Find integers $x > 1, y > 1$ such that $(y^x+1) \mid (x^y+1)$.
I have found some infinite classes of solutions, but none with $x$ and $y$ relatively prime.
Here are the ones I have found so far. I know how I could construct more, but the algebra gets annoying.
$$(x, y) =(2n+1, (2n+1)^{2n+1}),\\ (2(2n+1), (2(2n+1))^2),\\ (3(2m+1), (3(2m+1))^3). $$
On
We want to find integer solution to $$\quad \frac{x^y + 1}{y^x + 1}$$ Here are some solutions
$$(2,2)\quad (4,2)\quad (3,3)\quad (2,4)\quad (4,4)\quad (5\le x\le 26,x)\\ (\{3,49,18,27\},27)\qquad (\{11,14,28\},28)\qquad (\{7,8,9,10,11,29\},29)\\ (\{6,7,8,9,10,11,12,13,29\},30)\qquad (\{5,6,7,8,9,10,11,12,13,14,15,31\},31)\\ (\{4,5,6,7,8,9,10,11,12,13,14,15,16,32\},32)\quad $$ I cannot see a pattern but they are easy to find in a spreadsheet.

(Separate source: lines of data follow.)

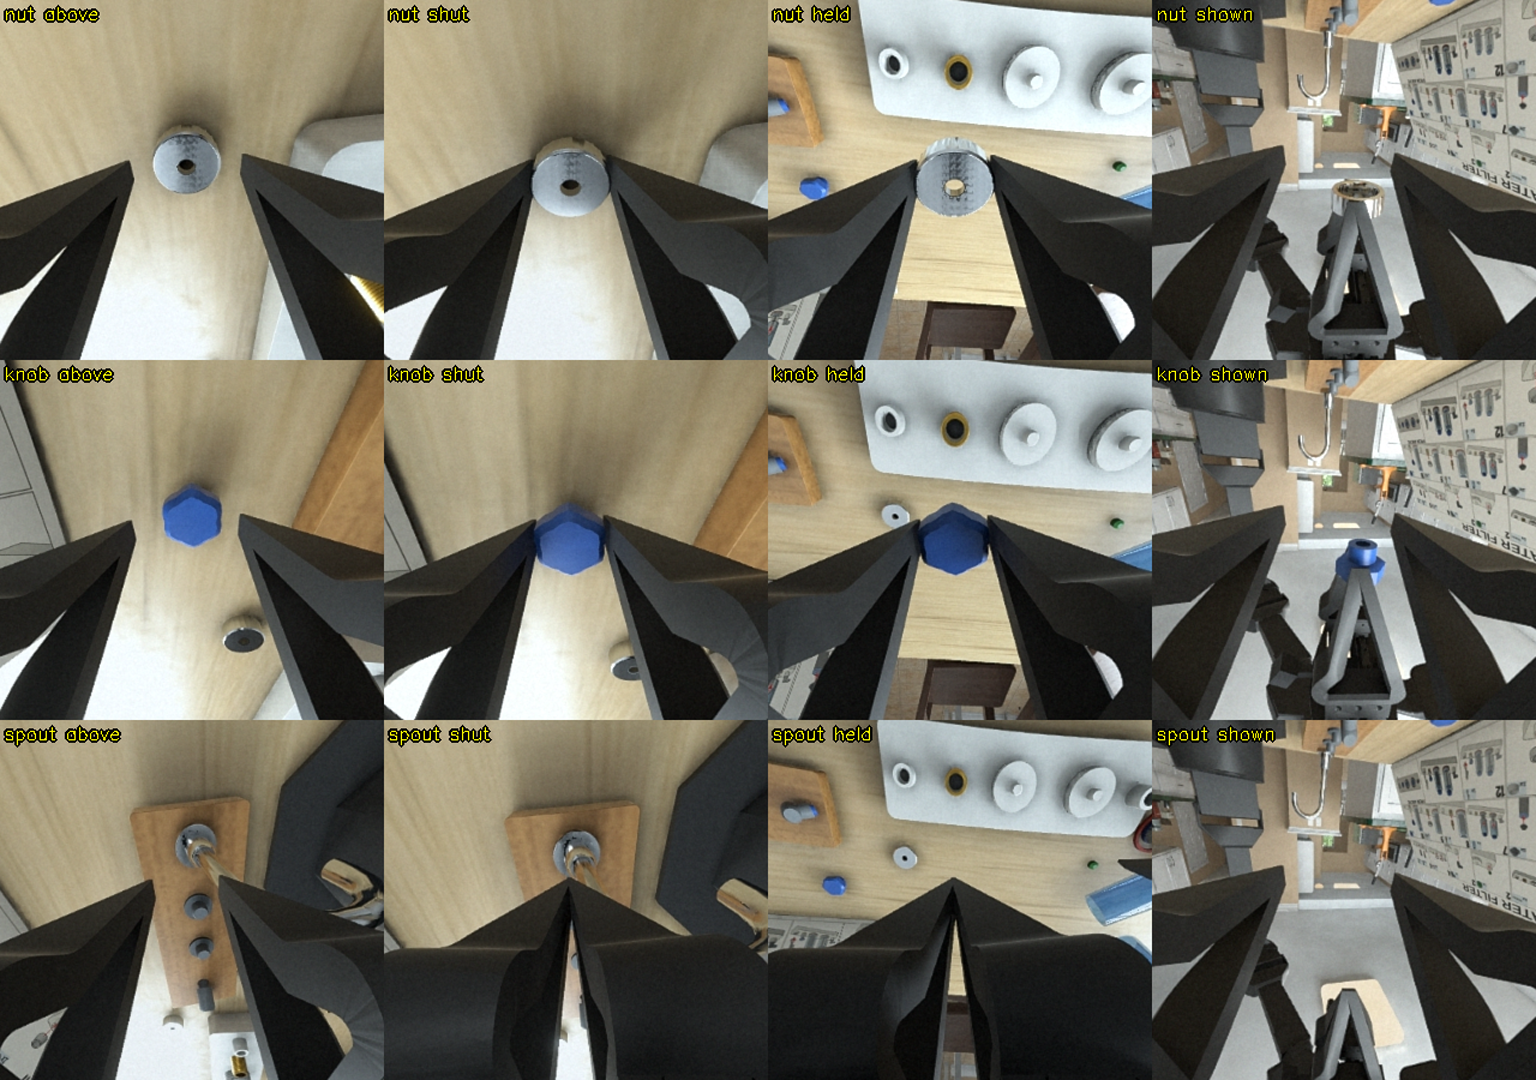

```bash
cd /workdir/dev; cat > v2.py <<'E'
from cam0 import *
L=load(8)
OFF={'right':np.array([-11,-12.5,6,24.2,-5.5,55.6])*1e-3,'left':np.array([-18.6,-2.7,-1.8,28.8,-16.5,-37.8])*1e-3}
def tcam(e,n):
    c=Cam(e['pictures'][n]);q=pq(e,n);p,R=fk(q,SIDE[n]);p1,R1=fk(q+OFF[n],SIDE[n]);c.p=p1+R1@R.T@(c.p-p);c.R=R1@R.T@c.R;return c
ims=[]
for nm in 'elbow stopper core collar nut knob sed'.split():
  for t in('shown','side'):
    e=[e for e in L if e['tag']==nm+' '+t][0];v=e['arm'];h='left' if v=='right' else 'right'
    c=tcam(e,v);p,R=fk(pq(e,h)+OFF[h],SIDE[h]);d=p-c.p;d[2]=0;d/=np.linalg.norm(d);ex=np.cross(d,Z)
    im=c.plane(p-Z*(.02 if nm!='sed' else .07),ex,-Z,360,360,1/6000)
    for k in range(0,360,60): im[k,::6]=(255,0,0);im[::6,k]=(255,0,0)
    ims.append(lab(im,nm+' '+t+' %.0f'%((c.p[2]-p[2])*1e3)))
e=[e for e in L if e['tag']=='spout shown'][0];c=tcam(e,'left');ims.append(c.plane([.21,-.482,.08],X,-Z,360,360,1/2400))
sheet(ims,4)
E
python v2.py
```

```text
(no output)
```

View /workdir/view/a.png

\begin{align*}\frac{x^y + 1}{y^x + 1}&=k\\\\ \text{Let}\qquad (x^y+1)&=ky^x+k \quad x,y,k>0\\ x^y-ky^x&=k-1 \end{align*}
We let
$\quad k=1\implies x^y\,-\,\,y^x=0\implies x=y$ $\quad k=2\implies x^y-2y^x=1\implies x=3,y=1$ $\quad k=3\implies x^y-3y^x=2\implies x=5,y=1$ $\quad k=4\implies x^y-4y^x=3\implies x=7,y=1$
We can see a pattern in this near trivial solution. If $\,y=1\,$ the denominator will be $\,2\,$ and any odd number $\,x\,$ will yield a solution.